The plan fiduciary contended that, given Bankshares' deteriorating financial condition, it acted in the best interests of all plan participants by refusing to honor the diversification elections. The administrator further contended that, in November 2009, the Bryants voluntarily submitted new diversification elections to keep their stock in the plan and that these new elections voided their April 2009 diversification elections.

Judge Watkins did not buy those arguments. Rather, he held that the plan provided no provision that permitted an interim valuation or that gave the plan administrator discretion to fail to implement a diversification election upon a proper election.

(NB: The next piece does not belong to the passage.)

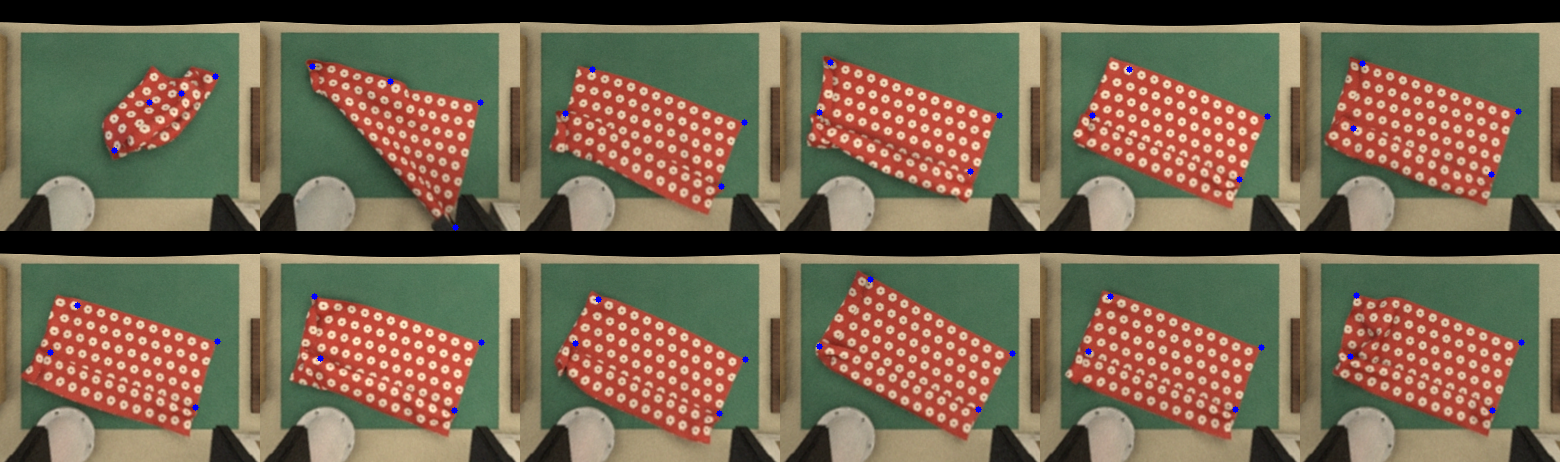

"The Plan administrator's construction of the Plan to permit a special valuation in times of Bankshares' financial crisis clearly conflicts with the Plan language. Notably, the Plan could have made an exception for an alternative valuation date or other contingency plan in unexpected times of financial stress, but it did not," Watkins wrote.

Moreover, he held that the plan administrator's decision to deny plaintiffs the plan's right-to-diversify election based upon the November 2009 forms was arbitrary and capricious. "There is not a reasonable basis to support the Plan administrator's conclusion that the November 2009 elections was, in essence, a waiver of benefits promised to plaintiffs under the Plan," Watkins wrote.

Judge Watkins wrote that, "The decisions conflict with the clear, specific, and mandatory terms of the Plan governing stock valuation, a participant's right to make a diversification election, and a participant's right to exercise a put option on distributed shares and, at the same time, render those mandatory terms nugatory."